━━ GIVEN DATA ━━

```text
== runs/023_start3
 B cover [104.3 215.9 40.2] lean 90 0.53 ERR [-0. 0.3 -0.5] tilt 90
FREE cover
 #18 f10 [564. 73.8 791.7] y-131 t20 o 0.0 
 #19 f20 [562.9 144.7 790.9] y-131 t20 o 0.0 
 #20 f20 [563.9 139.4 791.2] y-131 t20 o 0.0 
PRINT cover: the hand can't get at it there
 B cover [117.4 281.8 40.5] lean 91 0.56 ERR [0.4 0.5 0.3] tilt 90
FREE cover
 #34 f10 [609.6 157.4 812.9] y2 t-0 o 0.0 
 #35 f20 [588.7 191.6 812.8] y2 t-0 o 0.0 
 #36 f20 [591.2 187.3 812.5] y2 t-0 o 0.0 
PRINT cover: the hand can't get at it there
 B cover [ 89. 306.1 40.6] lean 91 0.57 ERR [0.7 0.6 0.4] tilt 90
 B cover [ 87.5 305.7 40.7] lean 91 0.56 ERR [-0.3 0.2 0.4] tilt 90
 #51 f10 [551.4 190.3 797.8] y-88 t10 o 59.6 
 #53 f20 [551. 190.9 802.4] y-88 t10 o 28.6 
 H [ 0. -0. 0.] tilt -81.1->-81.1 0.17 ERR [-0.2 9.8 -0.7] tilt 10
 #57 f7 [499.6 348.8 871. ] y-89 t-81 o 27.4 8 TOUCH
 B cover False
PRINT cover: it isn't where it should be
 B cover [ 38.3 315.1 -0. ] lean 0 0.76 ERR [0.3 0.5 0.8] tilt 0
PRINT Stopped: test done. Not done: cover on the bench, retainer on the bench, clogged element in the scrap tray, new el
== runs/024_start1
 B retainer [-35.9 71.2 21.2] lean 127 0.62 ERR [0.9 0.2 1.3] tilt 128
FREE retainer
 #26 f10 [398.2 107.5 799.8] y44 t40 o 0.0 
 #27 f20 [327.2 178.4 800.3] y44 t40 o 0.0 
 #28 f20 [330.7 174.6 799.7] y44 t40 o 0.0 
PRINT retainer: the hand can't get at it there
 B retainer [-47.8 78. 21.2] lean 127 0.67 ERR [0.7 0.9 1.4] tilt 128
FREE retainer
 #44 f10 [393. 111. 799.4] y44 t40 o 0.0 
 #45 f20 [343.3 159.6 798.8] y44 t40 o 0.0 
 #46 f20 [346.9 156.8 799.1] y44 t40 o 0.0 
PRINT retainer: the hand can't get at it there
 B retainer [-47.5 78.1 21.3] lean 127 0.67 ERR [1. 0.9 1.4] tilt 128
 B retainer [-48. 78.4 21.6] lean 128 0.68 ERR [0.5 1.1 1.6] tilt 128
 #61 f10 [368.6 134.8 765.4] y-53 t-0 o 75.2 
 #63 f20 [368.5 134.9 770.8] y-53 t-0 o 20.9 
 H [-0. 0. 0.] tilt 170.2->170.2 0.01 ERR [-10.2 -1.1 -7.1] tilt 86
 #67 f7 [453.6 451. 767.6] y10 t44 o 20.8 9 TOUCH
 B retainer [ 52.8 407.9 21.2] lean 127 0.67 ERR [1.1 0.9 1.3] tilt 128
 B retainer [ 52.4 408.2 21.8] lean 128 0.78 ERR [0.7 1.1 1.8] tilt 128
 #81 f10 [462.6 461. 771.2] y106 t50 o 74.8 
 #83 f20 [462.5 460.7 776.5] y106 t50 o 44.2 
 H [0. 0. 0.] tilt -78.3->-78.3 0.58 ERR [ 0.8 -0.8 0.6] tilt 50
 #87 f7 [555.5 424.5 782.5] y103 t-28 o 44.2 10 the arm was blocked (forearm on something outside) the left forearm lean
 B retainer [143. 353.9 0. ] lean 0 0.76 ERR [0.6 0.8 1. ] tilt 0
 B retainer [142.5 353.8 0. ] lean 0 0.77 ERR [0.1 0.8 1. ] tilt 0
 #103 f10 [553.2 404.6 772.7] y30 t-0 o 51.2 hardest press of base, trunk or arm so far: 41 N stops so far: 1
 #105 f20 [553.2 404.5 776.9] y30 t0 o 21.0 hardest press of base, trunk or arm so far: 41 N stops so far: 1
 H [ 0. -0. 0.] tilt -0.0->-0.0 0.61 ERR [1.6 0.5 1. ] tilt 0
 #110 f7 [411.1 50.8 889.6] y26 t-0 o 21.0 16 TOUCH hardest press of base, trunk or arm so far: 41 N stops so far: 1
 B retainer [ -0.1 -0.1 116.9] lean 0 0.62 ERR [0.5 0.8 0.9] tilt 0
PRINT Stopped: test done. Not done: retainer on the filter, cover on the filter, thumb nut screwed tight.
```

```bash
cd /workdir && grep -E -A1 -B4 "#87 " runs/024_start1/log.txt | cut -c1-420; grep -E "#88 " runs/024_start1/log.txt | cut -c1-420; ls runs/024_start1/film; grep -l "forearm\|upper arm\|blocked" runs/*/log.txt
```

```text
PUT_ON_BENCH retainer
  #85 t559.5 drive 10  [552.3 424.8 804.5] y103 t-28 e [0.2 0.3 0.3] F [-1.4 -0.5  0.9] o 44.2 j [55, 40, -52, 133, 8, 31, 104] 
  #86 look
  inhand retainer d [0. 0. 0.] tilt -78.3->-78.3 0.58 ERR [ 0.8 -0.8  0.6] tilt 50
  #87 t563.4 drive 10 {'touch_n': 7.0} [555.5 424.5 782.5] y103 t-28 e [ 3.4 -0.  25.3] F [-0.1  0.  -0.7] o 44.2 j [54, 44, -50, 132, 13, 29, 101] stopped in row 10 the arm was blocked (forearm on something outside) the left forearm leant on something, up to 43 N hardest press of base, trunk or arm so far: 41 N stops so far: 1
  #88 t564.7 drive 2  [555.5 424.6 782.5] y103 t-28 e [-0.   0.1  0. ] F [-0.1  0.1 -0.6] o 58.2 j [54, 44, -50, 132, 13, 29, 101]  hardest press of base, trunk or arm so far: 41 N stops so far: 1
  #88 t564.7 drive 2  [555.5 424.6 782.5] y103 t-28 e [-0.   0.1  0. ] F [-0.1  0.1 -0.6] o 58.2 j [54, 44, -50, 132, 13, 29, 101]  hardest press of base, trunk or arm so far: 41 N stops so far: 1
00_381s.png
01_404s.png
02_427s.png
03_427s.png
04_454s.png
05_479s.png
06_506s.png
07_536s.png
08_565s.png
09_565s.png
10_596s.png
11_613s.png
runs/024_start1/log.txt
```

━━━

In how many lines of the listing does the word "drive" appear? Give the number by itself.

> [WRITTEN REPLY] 4